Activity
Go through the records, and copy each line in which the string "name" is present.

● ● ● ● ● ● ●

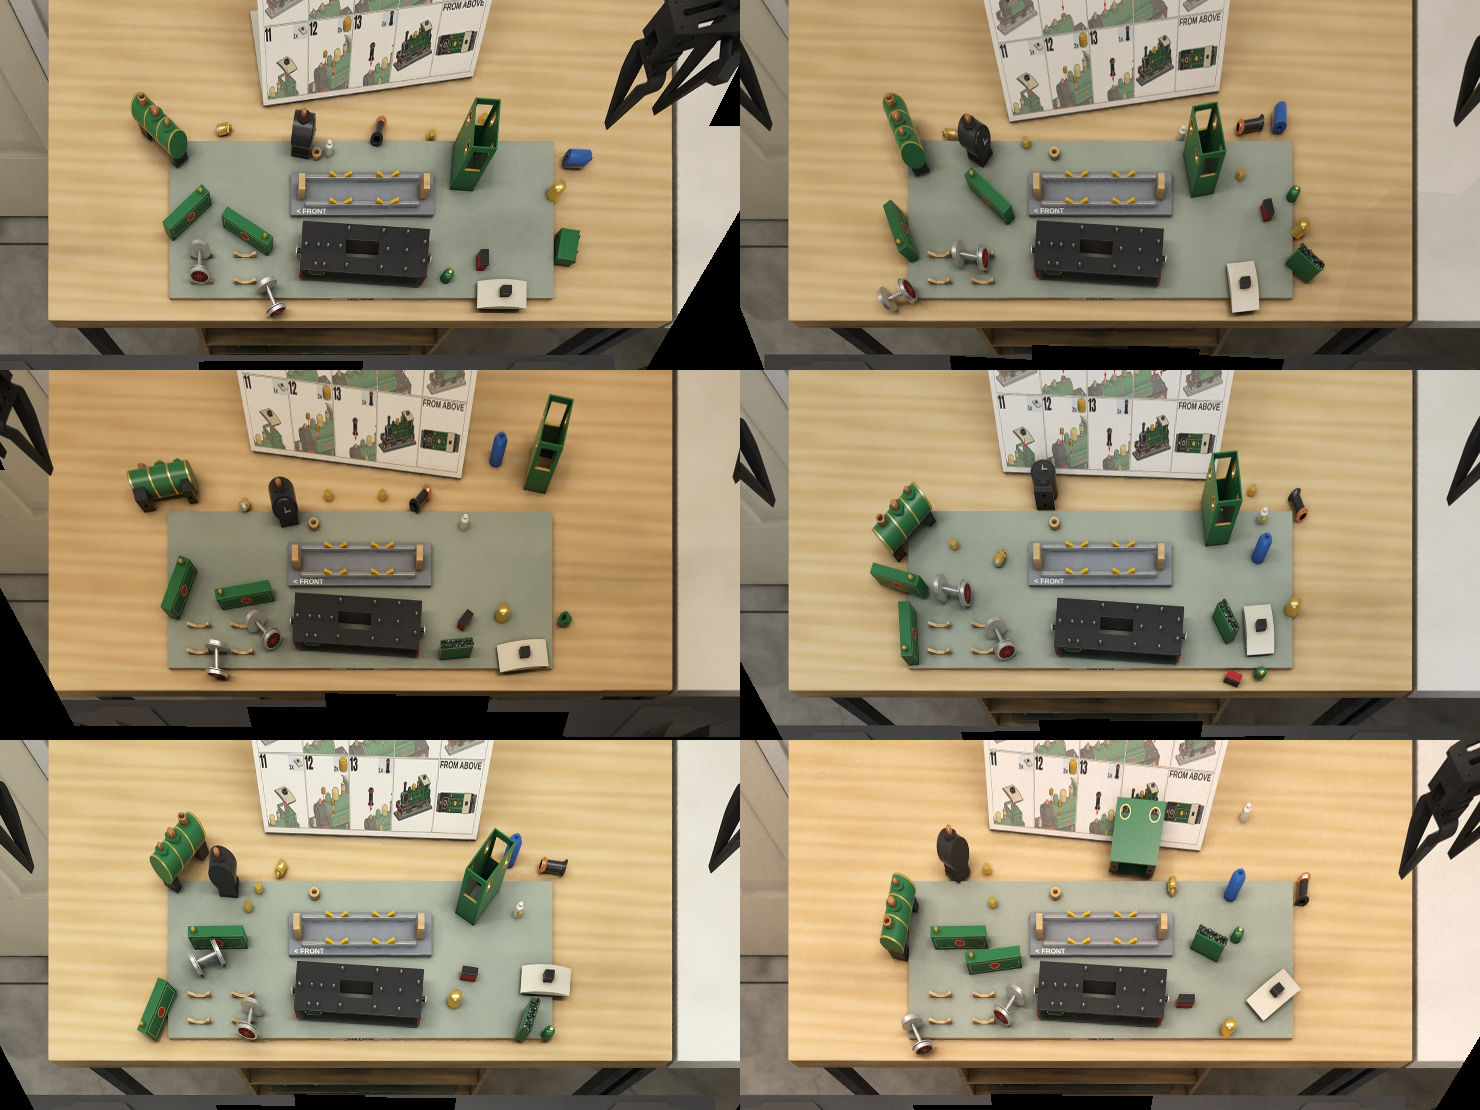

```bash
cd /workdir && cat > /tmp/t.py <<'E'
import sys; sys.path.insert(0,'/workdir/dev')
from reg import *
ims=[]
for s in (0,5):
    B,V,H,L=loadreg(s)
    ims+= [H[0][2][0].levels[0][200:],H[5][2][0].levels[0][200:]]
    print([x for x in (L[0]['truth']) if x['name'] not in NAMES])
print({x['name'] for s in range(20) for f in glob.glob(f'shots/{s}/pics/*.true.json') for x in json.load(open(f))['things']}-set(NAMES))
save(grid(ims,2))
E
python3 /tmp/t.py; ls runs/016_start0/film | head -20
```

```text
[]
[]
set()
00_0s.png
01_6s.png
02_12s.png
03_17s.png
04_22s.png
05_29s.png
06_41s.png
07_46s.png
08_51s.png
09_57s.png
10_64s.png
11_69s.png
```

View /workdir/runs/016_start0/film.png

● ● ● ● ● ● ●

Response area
    print([x for x in (L[0]['truth']) if x['name'] not in NAMES])
print({x['name'] for s in range(20) for f in glob.glob(f'shots/{s}/pics/*.true.json') for x in json.load(open(f))['things']}-set(NAMES))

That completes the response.